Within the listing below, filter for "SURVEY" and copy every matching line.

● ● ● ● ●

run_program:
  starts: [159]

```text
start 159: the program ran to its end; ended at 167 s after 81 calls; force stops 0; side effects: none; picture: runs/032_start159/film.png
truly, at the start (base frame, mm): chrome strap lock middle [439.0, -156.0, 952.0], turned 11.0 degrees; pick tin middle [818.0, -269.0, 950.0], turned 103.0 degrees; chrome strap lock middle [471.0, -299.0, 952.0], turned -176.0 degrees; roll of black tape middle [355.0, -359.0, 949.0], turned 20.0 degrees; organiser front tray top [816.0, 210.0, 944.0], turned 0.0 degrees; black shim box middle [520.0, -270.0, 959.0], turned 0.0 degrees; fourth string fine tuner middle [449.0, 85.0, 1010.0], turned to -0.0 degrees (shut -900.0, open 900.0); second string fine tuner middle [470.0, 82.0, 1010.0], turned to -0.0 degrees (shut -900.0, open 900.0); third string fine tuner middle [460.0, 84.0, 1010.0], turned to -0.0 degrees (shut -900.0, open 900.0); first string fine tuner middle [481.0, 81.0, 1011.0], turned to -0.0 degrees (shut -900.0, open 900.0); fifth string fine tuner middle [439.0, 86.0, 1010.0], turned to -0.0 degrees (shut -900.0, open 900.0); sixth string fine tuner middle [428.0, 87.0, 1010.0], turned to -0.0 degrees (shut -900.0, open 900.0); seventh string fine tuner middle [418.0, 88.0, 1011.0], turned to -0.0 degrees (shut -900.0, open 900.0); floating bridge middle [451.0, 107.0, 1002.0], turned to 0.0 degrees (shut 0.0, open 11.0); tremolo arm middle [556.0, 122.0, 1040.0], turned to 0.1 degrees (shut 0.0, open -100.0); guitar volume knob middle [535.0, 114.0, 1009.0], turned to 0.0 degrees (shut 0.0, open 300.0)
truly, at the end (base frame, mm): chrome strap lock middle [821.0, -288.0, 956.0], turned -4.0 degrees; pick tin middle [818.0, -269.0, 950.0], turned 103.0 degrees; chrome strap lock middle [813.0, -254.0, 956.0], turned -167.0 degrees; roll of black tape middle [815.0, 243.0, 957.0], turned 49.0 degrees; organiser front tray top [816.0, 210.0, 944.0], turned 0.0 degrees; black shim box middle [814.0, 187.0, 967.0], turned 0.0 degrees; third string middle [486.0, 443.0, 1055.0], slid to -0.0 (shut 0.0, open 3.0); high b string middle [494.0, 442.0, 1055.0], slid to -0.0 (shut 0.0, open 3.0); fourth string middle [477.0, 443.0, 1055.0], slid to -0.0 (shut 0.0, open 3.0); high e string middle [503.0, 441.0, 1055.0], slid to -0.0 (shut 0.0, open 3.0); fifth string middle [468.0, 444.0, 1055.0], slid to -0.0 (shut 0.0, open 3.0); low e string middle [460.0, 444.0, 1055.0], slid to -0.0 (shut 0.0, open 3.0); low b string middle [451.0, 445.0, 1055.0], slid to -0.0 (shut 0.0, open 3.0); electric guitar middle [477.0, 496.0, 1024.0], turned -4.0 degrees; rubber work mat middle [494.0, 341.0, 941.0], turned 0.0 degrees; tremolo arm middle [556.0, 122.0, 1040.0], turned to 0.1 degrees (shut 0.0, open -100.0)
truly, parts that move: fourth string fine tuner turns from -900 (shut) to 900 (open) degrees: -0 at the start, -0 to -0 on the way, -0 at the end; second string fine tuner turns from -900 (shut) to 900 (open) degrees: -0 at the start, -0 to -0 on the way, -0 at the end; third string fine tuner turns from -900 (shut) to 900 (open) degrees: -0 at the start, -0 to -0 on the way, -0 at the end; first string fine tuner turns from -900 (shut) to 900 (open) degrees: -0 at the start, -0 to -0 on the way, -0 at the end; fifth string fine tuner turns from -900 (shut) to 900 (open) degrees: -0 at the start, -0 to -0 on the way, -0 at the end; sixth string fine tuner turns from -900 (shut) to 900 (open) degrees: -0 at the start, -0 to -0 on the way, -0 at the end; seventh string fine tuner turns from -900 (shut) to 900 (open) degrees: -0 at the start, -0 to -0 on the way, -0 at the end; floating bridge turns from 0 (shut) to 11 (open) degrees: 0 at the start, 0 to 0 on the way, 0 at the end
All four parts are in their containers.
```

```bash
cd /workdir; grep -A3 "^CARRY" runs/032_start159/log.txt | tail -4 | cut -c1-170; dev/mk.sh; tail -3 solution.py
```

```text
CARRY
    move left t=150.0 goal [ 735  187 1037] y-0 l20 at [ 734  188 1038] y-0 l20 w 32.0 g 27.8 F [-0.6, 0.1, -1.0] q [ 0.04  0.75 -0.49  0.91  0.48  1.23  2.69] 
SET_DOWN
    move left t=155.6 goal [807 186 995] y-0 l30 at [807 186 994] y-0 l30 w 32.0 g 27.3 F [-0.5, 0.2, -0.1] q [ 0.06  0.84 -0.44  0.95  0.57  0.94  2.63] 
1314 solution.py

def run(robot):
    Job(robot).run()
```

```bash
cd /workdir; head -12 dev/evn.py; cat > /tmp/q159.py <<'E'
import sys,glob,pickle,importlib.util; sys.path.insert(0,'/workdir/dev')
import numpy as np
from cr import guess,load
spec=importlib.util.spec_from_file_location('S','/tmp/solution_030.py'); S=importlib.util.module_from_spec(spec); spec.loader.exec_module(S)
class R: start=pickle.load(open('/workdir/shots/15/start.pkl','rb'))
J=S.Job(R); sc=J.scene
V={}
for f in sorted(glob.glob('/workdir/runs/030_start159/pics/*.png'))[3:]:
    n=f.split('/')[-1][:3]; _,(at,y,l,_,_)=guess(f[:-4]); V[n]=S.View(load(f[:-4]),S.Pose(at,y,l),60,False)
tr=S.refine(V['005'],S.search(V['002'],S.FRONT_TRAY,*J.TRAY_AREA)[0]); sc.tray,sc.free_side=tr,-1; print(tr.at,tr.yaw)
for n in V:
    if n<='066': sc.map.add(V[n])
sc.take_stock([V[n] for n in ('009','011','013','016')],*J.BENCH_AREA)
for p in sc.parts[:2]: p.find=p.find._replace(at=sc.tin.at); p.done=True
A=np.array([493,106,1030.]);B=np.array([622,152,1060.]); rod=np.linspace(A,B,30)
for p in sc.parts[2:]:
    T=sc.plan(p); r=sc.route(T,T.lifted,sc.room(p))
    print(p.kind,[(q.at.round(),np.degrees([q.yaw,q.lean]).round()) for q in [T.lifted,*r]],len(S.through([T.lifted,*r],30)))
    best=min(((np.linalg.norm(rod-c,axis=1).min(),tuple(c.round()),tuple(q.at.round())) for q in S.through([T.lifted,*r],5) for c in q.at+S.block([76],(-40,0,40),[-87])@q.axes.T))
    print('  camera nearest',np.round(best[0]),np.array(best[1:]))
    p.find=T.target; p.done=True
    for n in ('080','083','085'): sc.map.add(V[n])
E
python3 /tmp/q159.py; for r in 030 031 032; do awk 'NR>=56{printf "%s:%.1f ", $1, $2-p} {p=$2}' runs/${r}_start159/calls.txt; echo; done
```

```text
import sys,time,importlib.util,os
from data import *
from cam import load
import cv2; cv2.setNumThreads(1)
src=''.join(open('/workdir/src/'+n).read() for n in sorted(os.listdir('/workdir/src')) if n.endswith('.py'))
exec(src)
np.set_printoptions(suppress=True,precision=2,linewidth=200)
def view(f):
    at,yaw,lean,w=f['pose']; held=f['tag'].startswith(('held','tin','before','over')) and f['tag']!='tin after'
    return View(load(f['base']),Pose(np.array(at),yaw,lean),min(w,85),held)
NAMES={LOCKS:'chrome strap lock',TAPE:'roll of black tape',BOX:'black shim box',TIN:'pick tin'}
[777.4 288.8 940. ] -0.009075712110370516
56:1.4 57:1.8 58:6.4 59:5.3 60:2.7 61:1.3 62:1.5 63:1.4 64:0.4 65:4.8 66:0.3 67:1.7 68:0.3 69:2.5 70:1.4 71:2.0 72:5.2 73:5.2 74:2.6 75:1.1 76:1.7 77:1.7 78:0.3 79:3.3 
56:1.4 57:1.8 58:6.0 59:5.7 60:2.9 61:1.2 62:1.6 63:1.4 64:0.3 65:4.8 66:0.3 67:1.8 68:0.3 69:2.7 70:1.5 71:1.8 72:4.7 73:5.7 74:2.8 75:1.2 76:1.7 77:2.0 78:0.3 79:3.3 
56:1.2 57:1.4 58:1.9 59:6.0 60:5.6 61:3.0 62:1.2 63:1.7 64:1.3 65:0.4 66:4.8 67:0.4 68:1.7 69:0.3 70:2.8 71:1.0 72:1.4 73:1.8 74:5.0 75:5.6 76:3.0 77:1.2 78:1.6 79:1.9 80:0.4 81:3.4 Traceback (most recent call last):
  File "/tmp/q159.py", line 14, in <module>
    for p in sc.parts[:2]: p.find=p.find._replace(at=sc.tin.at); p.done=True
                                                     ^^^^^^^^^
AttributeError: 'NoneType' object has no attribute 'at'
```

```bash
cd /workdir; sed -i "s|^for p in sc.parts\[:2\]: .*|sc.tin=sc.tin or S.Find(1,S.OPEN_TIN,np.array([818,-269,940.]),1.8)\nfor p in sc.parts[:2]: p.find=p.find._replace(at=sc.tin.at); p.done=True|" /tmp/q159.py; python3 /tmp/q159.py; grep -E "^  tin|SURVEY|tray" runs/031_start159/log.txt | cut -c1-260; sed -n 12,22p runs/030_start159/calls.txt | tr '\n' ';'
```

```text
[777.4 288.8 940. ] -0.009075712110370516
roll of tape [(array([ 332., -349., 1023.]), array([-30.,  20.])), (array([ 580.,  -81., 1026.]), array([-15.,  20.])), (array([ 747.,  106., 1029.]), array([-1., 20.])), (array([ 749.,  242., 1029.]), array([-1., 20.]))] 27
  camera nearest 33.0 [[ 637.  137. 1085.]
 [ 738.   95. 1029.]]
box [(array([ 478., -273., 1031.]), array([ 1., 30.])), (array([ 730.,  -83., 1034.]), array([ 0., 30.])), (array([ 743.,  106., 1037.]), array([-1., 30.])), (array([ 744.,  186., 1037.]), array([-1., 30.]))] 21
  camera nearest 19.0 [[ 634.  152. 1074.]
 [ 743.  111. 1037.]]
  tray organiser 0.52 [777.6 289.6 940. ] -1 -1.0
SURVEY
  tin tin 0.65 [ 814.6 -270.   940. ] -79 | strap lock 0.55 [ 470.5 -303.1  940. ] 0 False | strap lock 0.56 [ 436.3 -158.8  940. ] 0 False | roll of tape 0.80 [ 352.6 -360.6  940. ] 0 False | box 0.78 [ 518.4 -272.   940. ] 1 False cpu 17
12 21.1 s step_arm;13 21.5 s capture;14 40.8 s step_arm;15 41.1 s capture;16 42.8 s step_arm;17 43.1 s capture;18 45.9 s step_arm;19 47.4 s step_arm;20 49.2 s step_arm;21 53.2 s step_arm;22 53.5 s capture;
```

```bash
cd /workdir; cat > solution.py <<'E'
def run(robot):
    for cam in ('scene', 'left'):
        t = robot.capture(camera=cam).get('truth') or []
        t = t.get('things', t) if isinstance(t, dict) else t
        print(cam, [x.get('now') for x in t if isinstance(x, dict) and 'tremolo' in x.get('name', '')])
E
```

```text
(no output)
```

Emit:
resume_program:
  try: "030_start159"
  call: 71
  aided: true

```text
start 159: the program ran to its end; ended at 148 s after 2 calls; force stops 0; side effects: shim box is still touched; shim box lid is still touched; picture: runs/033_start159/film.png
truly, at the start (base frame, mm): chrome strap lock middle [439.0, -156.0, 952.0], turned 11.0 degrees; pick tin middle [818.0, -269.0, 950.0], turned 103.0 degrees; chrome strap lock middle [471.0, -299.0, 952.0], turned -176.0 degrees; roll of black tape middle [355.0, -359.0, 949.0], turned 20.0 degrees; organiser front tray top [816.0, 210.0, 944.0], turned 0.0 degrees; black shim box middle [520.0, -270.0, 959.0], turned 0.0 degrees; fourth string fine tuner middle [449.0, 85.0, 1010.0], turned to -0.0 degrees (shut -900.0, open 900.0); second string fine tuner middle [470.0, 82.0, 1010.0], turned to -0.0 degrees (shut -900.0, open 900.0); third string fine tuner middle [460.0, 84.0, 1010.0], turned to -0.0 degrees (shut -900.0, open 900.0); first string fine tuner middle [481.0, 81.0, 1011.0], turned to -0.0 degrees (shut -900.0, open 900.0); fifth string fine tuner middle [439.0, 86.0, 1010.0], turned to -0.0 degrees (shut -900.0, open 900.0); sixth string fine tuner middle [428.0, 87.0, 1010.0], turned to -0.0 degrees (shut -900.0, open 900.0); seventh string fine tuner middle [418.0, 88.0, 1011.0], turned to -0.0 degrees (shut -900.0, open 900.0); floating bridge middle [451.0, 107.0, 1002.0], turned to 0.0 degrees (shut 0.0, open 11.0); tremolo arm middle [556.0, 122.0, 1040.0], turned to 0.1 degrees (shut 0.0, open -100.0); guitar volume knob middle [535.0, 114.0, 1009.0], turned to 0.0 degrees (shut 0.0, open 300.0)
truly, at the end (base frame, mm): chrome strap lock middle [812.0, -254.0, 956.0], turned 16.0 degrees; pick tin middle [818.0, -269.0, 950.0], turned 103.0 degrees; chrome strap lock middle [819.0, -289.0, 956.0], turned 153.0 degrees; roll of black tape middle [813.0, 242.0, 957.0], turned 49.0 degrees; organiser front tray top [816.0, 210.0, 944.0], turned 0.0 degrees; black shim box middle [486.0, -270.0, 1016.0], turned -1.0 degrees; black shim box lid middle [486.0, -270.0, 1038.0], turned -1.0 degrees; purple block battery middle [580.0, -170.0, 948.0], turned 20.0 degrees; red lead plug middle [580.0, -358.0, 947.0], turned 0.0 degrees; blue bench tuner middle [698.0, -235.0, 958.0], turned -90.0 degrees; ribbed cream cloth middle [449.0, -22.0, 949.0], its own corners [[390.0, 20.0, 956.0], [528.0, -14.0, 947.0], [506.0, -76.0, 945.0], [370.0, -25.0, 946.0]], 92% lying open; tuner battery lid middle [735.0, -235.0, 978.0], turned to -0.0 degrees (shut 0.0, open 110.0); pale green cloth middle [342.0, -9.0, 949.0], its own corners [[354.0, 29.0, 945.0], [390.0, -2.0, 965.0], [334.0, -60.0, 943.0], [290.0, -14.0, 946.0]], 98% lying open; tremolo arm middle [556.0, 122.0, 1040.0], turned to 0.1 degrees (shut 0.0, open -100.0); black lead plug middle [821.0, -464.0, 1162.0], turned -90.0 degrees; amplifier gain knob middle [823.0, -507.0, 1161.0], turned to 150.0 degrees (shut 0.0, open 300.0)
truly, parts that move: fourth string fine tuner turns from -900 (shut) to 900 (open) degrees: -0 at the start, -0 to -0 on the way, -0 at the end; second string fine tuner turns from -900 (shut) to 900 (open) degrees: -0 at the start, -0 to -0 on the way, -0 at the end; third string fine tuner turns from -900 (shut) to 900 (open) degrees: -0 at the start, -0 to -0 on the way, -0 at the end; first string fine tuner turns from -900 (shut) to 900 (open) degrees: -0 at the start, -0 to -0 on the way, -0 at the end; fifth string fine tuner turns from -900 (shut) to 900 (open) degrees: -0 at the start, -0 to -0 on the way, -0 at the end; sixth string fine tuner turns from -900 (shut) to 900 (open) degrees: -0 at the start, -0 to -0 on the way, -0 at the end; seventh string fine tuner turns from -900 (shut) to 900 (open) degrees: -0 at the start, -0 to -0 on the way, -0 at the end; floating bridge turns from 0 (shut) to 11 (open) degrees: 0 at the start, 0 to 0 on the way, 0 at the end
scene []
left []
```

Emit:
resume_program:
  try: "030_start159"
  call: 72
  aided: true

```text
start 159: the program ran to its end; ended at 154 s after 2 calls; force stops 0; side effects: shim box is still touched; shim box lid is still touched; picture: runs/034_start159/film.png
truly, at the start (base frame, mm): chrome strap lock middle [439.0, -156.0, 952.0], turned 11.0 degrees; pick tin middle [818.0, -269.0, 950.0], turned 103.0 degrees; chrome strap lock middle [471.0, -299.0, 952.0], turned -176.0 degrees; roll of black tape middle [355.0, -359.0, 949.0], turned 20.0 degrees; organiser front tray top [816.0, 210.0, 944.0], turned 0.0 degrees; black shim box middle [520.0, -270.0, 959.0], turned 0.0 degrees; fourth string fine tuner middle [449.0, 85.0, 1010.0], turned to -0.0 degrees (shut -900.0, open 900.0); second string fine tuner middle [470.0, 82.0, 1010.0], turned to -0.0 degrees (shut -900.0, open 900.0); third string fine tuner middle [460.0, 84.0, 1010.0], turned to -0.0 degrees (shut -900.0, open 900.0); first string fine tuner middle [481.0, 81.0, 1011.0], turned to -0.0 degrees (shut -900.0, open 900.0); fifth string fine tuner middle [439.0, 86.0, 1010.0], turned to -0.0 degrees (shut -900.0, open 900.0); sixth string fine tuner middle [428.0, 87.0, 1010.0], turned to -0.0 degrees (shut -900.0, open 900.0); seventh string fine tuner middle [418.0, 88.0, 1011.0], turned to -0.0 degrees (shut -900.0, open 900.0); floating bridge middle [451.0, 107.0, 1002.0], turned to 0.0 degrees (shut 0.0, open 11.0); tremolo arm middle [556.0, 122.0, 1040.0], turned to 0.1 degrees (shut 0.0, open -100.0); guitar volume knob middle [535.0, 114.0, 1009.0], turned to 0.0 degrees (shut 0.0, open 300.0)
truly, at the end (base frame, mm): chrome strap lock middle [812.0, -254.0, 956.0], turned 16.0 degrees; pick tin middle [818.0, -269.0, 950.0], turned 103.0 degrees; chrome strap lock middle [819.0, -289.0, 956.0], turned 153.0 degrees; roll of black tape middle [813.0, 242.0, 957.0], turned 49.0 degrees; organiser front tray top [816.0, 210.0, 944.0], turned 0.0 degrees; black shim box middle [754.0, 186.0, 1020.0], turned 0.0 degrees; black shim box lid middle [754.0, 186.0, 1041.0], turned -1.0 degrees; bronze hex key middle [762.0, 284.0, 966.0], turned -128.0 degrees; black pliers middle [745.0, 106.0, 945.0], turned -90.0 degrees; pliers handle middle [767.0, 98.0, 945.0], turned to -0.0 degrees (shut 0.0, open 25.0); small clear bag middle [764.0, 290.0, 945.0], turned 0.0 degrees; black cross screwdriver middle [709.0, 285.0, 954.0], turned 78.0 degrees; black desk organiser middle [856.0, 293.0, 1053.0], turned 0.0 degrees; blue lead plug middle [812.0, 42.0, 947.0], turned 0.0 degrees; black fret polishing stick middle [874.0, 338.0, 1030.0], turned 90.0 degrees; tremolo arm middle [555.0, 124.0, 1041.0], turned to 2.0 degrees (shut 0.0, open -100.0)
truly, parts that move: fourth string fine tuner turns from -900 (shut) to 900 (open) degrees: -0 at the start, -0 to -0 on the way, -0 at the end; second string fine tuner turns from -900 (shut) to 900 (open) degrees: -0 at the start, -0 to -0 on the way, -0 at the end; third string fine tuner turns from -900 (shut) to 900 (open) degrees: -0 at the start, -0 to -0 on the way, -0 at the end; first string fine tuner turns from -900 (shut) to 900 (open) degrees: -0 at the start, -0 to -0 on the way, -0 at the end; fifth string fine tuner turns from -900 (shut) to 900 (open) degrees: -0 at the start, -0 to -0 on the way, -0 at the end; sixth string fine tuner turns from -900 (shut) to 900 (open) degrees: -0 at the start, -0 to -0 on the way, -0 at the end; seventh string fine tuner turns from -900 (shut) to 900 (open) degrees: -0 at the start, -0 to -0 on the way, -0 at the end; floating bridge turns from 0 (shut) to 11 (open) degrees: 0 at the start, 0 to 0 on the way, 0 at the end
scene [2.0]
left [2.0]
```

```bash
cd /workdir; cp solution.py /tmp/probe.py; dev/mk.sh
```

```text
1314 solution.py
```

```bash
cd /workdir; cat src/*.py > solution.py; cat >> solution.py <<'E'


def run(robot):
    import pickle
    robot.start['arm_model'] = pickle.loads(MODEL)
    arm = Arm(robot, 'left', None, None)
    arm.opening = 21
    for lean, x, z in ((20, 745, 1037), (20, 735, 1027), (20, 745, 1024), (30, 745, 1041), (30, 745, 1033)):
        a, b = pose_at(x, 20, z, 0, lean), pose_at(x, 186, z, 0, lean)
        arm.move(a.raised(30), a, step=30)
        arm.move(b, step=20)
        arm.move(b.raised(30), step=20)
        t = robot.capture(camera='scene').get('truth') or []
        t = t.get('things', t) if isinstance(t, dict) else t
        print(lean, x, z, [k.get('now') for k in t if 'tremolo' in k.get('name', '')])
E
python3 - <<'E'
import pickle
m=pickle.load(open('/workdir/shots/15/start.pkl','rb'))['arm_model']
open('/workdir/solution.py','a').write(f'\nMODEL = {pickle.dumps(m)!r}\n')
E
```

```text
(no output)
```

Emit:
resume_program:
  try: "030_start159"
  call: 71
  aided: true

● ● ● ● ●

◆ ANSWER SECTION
cd /workdir; sed -i "s|^for p in sc.parts\[:2\]: .*|sc.tin=sc.tin or S.Find(1,S.OPEN_TIN,np.array([818,-269,940.]),1.8)\nfor p in sc.parts[:2]: p.find=p.find._replace(at=sc.tin.at); p.done=True|" /tmp/q159.py; python3 /tmp/q159.py; grep -E "^  tin|SURVEY|tray" runs/031_start159/log.txt | cut -c1-260; sed -n 12,22p runs/030_start159/calls.txt | tr '\n' ';'
SURVEY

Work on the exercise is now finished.